Financial assets aren't the problem: The gov cannot create real assets (goods / services) at a price which people will willingly pay (hence taxation must be at threat of jail, loss of property, etc) and that action is a net wealth destroyer irrespective of the creation of "financial assets". And yes deficits DO raise interest rates higher than they otherwise would be (but not necessarily up in absolute terms) ... to claim otherwise is to deny supply has anything to do with price. The change in supply driving down prices (interest rates up) lower than they otherwise would be is an apriori fact as undeniable as 2+2=4, not subject to 'empirical verification' as there can be no 'empirical verification' of a logical truth (people use their assets in a way which they value the most for their own psychological satisfaction: which is where the law of supply and demand comes from - not from some after-the-fact analysis which cannot know what prices would have been anyway). Economics is not an empirical science, it is a logically argued structure of human action which is rooted in human psychology.

Steve

Crowding out is not universally accepted, and it's about as far from an unchallengeable axiomatic "given" as one can get. Here's Alan Reynolds on this subject:
http://www.cato.org/pub_display.php?pub_id=2827

Jess Curtis

@ anicolici

I am not an economist.
However, I understand gvt spending is, in large part, transfer payments: medicare, soc sec, etc. This type of "spending" seems neither more nor less efficient than private sector spending --> its just moving the money around.

The piece of govt spending going to national defence and homeland security is probably not as efficiently spent as it would be were these services privatized, however privatization of these areas leads to other grave problems.

The remaining part of government spending is probably the only part that might create some real drag on GDP growth (this would be the infamous discretionary non-defense spending). And generally I think alot of this type of stuff should be cut. Though I assume some part of that spending is quite a productive investment: investment in universities, research, infrastructure, health, etc.

Skeptical Realist

Try this thought experiment mr. optimist:

Give someone all your money, and then let them spend it on you. Find out how much 'they' absorbed.

The point of the manner is if you treat a nation as a monolithic whole and then go on to point out that 'don't worry, we owe it to our selves' you will not see the problem.

The problem is that those closest associated with the bond trade and the financial circles in general get the new bonds and cash first and use it to command resources at the expense of those who get it last: those on fixed incomes and the poor & middle class in general.

The real scenario is that of a game of musical chairs. When the illusory wealth generated by artificially low interest rates by monetary pumping reveals the massive MALINVESTMENTS (projects that will not yield profit - because the public has no resources with which to trade for these goods&services) in the economy, the financial circle will rush to occupy the remaining chairs - to the detriment of outsiders that have no real wealth, but plenty of 'faith in government' notes.

Government has no resources other than what it robs, and therefore it does not add to, but simply reallocates production to the consumptive demands of our elected demogogues and their special interest string pullers and academic rationalizers.

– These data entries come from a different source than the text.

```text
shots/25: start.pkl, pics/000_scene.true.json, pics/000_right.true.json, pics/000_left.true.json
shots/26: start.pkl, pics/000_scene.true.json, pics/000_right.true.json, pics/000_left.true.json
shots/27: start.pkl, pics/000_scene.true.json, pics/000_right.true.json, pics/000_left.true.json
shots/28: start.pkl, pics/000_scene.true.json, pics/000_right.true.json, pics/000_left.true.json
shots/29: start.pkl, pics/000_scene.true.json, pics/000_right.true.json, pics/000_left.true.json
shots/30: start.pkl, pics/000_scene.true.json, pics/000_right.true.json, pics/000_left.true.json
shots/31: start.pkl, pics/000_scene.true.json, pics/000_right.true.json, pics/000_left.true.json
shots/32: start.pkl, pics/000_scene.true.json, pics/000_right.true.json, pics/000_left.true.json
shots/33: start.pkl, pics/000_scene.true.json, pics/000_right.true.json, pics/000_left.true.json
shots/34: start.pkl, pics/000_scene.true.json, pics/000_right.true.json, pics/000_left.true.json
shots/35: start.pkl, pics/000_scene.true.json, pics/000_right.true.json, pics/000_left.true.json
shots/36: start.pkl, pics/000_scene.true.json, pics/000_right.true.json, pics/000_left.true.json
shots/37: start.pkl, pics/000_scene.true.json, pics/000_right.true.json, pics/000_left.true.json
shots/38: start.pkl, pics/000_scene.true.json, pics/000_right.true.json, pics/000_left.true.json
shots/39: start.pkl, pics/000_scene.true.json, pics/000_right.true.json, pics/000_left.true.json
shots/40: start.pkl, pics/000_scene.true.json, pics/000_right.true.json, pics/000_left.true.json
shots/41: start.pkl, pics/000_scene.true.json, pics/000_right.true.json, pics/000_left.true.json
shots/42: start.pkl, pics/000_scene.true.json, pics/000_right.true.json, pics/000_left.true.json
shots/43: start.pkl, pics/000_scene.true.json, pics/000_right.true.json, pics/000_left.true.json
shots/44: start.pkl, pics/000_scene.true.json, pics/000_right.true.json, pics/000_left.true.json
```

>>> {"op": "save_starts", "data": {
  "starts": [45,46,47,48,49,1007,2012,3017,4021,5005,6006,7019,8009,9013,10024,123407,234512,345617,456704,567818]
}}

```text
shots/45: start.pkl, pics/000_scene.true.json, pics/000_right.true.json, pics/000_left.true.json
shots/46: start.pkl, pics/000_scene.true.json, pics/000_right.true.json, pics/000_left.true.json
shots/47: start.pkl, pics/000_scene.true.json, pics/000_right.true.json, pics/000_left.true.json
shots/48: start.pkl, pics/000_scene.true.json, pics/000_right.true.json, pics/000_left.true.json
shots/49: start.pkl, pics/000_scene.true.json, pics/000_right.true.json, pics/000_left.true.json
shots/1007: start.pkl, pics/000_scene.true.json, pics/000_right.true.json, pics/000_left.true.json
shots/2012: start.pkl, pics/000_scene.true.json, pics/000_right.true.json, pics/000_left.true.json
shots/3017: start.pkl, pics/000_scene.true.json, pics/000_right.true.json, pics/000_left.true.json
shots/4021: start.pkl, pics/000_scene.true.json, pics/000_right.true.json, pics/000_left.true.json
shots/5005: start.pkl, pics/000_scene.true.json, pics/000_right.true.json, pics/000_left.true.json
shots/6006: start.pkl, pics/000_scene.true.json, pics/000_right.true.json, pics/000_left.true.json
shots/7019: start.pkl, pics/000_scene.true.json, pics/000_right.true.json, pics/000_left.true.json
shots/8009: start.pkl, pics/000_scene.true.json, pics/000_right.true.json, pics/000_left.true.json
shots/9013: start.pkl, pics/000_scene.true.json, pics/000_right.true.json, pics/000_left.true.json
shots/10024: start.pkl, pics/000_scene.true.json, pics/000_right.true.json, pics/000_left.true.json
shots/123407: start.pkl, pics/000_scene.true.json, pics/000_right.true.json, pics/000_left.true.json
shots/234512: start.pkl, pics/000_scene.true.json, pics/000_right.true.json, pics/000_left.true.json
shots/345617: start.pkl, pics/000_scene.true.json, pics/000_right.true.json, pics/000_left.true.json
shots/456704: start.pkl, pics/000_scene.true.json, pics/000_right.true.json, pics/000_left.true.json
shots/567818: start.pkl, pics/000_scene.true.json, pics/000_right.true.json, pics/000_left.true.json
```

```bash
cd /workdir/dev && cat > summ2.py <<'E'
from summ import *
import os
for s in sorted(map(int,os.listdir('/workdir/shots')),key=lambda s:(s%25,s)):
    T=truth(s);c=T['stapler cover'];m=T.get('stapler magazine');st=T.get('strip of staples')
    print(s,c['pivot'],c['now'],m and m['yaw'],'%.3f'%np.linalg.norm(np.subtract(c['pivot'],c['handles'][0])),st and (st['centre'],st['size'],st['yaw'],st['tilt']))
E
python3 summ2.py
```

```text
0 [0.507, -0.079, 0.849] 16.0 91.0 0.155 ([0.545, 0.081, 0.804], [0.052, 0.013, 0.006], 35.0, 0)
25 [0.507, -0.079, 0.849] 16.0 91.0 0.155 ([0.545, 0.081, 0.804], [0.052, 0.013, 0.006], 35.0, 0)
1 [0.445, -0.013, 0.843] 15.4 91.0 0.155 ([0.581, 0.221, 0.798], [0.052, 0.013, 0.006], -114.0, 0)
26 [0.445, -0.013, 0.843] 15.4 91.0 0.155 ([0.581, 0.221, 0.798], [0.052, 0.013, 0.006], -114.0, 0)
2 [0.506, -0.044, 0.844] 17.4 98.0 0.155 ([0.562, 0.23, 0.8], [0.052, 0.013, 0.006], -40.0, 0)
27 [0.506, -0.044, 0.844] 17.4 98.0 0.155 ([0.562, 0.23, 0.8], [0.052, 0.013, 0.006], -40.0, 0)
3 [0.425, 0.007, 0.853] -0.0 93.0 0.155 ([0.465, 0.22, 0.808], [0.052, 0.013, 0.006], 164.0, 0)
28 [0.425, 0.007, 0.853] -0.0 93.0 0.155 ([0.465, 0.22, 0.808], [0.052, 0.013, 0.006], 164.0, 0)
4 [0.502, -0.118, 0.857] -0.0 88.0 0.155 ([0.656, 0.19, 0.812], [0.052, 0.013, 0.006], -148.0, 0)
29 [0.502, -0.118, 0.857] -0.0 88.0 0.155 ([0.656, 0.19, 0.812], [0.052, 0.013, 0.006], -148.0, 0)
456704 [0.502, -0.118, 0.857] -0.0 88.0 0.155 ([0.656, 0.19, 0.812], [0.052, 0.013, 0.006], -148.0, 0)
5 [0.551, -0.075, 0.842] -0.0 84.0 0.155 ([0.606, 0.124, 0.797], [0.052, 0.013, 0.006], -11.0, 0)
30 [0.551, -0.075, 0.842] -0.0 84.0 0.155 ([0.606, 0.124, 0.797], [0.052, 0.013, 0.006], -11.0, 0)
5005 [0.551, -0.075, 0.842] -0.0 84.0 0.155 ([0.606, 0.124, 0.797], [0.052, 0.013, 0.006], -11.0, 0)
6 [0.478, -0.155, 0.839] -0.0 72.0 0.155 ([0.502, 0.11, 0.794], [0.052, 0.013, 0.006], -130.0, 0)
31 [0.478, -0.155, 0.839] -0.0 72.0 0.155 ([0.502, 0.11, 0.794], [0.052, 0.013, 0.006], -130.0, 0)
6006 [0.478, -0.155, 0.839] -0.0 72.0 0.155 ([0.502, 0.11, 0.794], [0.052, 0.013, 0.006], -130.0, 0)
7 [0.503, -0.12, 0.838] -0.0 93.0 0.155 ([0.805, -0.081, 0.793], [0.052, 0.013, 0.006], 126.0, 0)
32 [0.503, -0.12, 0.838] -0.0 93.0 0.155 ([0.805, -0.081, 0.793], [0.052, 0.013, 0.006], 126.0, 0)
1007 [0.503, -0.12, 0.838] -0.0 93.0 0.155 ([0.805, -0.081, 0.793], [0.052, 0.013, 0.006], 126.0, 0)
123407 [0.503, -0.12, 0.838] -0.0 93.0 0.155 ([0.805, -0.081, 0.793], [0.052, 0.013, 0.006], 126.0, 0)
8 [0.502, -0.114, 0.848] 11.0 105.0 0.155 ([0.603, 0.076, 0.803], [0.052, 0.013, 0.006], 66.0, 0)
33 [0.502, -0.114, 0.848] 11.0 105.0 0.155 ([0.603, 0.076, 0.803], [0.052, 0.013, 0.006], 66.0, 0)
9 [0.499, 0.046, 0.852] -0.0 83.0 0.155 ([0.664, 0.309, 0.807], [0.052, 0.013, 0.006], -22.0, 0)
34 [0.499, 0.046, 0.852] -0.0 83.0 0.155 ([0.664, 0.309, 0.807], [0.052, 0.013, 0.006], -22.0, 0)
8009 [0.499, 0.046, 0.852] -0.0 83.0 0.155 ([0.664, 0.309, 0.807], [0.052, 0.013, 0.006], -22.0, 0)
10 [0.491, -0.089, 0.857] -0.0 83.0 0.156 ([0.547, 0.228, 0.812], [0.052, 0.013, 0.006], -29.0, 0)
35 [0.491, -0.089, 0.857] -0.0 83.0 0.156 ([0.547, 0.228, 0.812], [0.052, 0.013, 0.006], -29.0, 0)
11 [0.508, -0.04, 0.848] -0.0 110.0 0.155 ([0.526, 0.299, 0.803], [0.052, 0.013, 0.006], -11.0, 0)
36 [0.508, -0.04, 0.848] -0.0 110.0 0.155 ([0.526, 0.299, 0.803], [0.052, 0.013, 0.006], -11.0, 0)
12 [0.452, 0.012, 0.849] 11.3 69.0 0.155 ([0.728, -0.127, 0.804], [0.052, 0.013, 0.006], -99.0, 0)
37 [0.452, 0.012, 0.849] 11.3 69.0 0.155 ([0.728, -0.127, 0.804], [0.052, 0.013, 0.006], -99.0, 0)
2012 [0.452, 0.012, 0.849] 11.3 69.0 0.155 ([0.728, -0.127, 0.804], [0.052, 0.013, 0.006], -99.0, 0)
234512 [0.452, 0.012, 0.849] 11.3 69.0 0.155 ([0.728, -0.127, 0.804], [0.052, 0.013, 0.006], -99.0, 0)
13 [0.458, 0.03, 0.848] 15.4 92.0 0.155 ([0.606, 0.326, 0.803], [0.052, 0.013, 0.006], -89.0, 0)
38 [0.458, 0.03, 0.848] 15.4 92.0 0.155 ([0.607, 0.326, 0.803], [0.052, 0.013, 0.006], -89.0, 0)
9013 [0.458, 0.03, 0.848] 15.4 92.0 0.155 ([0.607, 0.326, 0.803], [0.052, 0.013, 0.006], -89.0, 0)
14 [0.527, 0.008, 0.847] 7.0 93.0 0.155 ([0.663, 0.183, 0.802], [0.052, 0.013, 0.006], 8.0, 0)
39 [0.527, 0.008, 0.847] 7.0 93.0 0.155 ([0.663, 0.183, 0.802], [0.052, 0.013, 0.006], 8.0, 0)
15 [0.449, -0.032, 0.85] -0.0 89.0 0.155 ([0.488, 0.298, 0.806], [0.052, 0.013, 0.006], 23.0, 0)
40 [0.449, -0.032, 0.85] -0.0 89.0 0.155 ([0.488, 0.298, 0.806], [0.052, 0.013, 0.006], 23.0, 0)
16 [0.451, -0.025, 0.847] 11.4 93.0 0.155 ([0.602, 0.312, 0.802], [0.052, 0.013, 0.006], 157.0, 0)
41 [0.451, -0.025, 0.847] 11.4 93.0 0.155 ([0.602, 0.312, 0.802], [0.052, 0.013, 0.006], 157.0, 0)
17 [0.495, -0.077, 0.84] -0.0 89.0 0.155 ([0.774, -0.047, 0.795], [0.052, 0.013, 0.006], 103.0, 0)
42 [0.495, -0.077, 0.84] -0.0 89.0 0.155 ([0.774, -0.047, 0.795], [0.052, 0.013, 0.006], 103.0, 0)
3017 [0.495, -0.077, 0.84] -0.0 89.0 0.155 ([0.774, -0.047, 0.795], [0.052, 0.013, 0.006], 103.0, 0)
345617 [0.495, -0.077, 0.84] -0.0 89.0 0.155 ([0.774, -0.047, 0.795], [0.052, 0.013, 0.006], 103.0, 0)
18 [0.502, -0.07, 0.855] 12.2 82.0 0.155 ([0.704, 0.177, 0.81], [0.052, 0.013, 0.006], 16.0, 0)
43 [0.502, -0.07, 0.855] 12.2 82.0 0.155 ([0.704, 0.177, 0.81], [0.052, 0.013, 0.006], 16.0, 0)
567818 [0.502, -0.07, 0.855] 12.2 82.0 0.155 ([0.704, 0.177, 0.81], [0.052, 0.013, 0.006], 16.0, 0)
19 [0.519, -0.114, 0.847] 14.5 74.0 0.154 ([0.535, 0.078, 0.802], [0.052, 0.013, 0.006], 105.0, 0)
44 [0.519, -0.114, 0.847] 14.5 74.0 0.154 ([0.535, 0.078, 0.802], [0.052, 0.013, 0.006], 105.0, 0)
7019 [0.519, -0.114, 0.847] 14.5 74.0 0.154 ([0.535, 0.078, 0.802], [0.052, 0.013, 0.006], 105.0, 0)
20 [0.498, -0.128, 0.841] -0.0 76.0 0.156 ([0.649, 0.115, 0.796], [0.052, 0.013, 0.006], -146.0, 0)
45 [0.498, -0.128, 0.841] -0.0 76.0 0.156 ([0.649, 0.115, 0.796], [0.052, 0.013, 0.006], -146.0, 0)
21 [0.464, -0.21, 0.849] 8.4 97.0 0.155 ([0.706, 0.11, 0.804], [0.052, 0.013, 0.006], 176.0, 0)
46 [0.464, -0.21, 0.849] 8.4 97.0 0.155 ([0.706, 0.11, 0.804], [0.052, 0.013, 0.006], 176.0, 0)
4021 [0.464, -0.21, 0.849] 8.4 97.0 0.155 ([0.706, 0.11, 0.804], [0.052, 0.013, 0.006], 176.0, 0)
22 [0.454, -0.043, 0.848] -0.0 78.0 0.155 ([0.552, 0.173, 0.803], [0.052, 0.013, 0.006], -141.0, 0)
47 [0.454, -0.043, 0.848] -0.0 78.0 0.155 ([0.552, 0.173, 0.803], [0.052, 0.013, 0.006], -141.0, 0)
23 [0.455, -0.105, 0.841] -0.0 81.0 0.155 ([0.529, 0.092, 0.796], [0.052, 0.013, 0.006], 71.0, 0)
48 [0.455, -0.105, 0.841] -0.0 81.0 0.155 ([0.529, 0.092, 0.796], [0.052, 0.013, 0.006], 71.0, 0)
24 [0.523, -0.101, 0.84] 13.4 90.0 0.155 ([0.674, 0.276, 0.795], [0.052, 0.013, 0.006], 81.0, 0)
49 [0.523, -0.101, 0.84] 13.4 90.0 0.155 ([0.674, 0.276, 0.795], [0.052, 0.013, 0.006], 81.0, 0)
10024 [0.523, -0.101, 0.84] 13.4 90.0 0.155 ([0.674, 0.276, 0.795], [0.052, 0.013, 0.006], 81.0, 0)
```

To be more accurate you should adjust the GDP for hedonic manipulation and imputation. You should do the same when adjusting for real GDP, as the CPI itself is subject to imputation and hedonization.

Of course if you made these adjustment then you would see a very different picture emerging since 1982, then you would have to shut down this site and concede to your betters that you don't know what you're doing.

Don't get me wrong, I do not think that the debt should be paid off since it is impossible other than by first massive inflation.

Steve

to so-called Realist:
If you have the courage to reveal your true name and email address, I'd be glad to discuss this with you via email. If you don't have the courage, so be it; I won't be a party to your anonymous grandstanding.